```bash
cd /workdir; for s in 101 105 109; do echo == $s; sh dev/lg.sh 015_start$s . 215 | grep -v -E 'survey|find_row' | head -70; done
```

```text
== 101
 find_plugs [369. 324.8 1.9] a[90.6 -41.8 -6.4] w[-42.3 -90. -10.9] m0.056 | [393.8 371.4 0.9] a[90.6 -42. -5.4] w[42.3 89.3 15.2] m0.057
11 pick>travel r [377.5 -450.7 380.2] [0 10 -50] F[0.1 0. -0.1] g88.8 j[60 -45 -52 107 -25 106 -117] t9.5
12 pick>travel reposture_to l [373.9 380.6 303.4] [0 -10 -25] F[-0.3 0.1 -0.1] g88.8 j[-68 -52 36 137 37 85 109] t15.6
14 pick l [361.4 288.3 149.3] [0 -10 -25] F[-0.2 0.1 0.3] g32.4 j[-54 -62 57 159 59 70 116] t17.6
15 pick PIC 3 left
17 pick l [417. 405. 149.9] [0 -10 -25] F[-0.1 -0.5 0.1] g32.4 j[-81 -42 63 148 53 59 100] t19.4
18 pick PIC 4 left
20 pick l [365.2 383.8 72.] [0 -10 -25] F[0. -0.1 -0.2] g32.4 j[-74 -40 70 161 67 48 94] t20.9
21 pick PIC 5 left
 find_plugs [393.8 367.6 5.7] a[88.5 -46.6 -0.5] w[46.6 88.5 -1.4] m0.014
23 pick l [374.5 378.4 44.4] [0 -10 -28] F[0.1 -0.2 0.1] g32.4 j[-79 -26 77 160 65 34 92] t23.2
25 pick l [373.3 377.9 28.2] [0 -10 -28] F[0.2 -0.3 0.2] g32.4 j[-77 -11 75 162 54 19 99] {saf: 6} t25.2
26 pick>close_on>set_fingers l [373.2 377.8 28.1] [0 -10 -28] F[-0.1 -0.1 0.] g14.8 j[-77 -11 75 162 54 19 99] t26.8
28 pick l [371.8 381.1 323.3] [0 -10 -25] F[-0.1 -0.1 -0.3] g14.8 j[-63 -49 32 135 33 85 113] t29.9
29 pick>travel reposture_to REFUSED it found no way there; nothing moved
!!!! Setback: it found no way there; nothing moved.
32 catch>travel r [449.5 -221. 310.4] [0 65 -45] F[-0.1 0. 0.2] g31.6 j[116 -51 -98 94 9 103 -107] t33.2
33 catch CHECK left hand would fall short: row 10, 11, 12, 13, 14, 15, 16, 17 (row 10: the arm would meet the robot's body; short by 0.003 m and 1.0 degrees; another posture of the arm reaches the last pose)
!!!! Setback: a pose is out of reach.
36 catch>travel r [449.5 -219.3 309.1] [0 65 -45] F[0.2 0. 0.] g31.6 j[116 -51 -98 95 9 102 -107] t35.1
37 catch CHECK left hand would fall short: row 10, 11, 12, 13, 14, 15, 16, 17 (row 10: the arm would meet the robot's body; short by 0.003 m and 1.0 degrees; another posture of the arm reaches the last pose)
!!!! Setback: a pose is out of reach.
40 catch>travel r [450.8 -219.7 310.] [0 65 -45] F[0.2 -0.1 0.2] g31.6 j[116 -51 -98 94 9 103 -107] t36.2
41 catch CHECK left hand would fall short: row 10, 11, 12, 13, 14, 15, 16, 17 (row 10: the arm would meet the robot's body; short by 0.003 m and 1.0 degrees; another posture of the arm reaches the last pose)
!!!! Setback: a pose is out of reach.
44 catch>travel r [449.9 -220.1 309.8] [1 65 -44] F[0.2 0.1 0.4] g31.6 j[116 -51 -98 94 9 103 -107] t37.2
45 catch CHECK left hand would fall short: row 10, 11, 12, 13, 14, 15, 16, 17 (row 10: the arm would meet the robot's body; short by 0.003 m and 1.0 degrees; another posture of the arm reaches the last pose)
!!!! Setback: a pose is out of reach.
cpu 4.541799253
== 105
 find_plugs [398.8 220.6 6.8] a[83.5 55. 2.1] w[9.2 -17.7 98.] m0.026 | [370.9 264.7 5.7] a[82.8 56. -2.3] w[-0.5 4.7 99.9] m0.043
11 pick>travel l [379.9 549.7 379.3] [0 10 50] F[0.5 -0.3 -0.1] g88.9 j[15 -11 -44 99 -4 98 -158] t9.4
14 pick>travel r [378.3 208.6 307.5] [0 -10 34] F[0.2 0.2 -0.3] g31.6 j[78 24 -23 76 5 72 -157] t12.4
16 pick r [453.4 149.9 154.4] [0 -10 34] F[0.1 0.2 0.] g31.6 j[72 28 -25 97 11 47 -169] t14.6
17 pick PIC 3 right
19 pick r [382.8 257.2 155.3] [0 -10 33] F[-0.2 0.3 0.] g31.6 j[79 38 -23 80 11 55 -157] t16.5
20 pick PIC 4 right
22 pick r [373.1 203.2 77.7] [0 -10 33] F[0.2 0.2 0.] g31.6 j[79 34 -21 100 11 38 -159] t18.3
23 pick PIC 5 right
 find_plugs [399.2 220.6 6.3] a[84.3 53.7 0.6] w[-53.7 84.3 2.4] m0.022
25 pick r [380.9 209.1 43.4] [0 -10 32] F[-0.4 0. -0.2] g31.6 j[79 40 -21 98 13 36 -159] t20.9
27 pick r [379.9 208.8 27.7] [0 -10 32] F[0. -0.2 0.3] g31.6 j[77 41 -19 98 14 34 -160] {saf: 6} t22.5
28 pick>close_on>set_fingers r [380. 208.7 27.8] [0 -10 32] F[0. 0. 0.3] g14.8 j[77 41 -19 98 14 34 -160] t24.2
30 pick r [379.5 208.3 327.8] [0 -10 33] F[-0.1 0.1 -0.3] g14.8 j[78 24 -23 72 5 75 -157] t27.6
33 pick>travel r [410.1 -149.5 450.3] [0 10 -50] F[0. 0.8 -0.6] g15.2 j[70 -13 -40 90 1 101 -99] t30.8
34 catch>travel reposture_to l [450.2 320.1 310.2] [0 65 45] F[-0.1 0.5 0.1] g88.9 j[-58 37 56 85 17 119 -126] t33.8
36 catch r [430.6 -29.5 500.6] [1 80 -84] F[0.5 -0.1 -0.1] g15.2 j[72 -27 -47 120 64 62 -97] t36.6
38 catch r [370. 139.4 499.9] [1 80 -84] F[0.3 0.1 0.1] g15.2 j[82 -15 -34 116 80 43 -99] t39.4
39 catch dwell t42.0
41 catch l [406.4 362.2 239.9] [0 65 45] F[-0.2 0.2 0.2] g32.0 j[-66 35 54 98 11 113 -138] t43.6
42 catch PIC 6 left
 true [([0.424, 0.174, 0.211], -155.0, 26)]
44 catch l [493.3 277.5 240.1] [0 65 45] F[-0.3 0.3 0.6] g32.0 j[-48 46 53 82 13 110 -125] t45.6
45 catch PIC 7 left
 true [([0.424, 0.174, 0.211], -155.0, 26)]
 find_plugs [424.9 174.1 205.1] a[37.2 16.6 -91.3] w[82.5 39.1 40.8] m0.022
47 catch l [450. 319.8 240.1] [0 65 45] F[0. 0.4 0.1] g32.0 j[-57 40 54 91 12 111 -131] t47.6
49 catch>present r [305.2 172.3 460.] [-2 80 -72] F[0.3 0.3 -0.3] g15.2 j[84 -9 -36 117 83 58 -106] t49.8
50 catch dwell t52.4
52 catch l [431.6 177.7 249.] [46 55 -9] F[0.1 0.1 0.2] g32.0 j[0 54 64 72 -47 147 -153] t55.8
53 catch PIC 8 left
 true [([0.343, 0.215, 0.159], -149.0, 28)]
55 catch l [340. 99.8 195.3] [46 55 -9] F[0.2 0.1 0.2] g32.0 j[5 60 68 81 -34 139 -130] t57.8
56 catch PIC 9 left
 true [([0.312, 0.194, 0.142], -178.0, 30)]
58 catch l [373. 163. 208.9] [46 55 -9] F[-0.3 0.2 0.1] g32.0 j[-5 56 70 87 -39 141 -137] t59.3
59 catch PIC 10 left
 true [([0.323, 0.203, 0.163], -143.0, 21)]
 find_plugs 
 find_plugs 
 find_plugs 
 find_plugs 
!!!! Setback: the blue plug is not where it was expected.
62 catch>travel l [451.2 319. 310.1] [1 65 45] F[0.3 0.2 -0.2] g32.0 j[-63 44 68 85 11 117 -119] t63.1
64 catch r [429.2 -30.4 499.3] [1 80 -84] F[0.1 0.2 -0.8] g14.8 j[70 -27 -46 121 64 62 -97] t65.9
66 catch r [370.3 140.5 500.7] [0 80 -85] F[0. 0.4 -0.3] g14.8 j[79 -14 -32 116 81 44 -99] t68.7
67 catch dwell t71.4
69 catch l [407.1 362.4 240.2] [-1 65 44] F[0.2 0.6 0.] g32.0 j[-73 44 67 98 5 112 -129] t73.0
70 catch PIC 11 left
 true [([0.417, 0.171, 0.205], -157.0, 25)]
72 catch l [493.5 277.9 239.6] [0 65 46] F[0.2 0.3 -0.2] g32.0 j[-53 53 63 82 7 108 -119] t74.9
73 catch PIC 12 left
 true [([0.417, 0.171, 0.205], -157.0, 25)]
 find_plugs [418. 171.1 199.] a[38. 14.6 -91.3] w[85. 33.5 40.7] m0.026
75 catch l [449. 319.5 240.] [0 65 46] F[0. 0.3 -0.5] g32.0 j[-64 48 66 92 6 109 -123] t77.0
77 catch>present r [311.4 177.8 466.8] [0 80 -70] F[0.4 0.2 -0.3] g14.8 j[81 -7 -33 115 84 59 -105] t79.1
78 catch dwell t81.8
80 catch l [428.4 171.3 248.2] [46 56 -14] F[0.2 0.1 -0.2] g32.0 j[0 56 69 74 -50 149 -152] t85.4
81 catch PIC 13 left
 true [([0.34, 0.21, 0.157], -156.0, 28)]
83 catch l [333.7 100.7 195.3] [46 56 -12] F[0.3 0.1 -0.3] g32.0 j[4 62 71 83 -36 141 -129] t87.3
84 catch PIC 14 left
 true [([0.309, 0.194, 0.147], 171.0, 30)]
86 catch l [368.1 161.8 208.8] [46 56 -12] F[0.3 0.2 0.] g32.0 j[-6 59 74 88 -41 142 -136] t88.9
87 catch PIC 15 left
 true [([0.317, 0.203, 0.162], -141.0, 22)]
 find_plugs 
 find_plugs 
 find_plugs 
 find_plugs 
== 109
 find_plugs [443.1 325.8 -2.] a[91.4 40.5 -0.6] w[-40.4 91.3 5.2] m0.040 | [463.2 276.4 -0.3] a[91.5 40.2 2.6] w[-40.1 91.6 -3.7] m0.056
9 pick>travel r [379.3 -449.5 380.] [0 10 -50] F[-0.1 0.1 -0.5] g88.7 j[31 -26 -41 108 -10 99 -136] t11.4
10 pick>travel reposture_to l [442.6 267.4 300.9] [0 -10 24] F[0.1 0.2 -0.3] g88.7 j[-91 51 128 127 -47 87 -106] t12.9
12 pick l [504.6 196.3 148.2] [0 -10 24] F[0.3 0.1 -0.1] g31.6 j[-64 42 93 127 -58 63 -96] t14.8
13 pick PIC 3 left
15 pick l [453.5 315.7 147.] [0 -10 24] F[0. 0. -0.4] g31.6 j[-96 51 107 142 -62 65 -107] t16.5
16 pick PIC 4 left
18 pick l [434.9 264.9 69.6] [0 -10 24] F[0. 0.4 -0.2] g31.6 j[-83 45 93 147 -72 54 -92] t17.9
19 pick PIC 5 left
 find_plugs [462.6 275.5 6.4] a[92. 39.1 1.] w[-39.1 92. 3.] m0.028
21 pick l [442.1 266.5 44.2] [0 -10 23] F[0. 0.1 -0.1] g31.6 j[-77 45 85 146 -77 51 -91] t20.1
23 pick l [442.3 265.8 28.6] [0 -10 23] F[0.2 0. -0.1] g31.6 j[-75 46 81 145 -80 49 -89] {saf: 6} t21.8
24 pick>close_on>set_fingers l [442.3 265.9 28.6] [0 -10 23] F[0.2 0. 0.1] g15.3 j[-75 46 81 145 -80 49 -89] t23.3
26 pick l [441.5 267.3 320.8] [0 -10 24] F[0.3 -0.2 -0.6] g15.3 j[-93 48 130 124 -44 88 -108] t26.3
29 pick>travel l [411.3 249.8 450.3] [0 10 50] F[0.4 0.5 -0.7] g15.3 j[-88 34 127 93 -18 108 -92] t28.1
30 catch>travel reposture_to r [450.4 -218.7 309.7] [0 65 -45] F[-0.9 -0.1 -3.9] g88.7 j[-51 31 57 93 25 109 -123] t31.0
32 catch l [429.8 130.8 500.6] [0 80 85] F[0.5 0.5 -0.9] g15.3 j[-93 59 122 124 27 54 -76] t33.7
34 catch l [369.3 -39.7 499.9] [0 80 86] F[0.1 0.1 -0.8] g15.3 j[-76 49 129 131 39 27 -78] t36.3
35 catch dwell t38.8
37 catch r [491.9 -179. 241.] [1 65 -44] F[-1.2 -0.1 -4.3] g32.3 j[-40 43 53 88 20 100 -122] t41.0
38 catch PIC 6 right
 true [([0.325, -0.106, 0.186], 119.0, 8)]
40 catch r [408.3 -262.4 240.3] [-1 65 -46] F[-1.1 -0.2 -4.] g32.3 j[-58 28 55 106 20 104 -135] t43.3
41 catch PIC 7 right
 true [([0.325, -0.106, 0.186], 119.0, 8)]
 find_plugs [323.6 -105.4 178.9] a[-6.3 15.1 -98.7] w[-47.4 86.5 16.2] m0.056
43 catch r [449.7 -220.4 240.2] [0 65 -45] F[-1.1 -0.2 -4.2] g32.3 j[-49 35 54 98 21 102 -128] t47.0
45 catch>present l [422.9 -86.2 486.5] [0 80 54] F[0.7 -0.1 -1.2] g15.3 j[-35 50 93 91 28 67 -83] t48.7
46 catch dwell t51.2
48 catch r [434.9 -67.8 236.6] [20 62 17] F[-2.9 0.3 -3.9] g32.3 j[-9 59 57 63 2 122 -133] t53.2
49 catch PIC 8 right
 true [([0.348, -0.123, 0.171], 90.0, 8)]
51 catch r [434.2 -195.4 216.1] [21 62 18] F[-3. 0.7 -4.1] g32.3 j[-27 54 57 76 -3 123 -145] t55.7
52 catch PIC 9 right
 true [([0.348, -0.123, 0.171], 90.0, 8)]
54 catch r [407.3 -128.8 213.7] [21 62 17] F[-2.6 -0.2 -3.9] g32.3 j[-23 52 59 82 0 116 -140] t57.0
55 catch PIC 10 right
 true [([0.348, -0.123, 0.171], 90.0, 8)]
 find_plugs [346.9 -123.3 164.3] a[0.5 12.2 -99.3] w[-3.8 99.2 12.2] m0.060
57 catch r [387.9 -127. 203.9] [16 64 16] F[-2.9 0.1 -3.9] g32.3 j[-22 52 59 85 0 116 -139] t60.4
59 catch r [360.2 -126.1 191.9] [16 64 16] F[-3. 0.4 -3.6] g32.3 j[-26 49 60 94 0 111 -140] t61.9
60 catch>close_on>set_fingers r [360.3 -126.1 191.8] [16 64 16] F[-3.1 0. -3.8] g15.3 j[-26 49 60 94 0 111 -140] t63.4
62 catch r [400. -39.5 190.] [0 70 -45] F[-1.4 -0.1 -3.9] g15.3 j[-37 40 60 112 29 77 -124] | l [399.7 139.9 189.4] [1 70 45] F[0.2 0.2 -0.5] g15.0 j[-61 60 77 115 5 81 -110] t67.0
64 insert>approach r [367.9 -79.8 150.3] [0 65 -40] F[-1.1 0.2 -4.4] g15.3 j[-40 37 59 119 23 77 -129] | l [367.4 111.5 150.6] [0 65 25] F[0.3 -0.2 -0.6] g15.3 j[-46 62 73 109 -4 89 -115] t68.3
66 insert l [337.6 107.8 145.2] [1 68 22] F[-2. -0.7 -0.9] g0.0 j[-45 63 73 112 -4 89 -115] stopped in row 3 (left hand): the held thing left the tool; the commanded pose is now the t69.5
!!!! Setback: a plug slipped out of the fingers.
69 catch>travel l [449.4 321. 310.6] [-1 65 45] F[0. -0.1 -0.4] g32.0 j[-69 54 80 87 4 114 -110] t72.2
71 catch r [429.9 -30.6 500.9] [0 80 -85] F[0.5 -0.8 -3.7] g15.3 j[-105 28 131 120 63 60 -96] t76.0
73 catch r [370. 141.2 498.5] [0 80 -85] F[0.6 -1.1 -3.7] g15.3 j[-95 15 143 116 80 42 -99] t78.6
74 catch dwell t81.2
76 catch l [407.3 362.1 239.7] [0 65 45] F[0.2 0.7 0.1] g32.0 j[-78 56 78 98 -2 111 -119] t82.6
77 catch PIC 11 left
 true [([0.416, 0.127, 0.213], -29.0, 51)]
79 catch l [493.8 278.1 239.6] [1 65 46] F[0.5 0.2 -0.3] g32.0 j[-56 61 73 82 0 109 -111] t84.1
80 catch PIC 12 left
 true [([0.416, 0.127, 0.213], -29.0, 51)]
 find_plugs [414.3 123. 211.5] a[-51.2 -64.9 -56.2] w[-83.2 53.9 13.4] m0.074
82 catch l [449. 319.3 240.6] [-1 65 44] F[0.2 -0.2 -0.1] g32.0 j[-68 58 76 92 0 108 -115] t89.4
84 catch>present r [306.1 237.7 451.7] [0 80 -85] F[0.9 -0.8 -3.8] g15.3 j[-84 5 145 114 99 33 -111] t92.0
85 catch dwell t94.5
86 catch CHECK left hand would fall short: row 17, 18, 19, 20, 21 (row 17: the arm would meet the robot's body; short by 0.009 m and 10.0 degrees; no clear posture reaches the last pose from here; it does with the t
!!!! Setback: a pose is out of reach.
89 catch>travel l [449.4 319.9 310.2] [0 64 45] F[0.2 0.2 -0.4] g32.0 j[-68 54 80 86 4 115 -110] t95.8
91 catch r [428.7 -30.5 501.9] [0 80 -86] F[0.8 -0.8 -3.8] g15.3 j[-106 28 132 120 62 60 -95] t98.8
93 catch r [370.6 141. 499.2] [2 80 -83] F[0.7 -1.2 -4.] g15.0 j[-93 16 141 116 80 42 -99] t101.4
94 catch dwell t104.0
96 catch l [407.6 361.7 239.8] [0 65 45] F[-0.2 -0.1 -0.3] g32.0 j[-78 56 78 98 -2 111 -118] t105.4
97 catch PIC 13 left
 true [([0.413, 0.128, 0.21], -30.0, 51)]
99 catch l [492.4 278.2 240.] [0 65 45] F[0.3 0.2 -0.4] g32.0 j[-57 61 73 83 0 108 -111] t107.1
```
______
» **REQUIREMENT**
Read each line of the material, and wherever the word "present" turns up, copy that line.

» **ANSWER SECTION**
49 catch>present r [305.2 172.3 460.] [-2 80 -72] F[0.3 0.3 -0.3] g15.2 j[84 -9 -36 117 83 58 -106] t49.8
77 catch>present r [311.4 177.8 466.8] [0 80 -70] F[0.4 0.2 -0.3] g14.8 j[81 -7 -33 115 84 59 -105] t79.1
45 catch>present l [422.9 -86.2 486.5] [0 80 54] F[0.7 -0.1 -1.2] g15.3 j[-35 50 93 91 28 67 -83] t48.7
84 catch>present r [306.1 237.7 451.7] [0 80 -85] F[0.9 -0.8 -3.8] g15.3 j[-84 5 145 114 99 33 -111] t92.0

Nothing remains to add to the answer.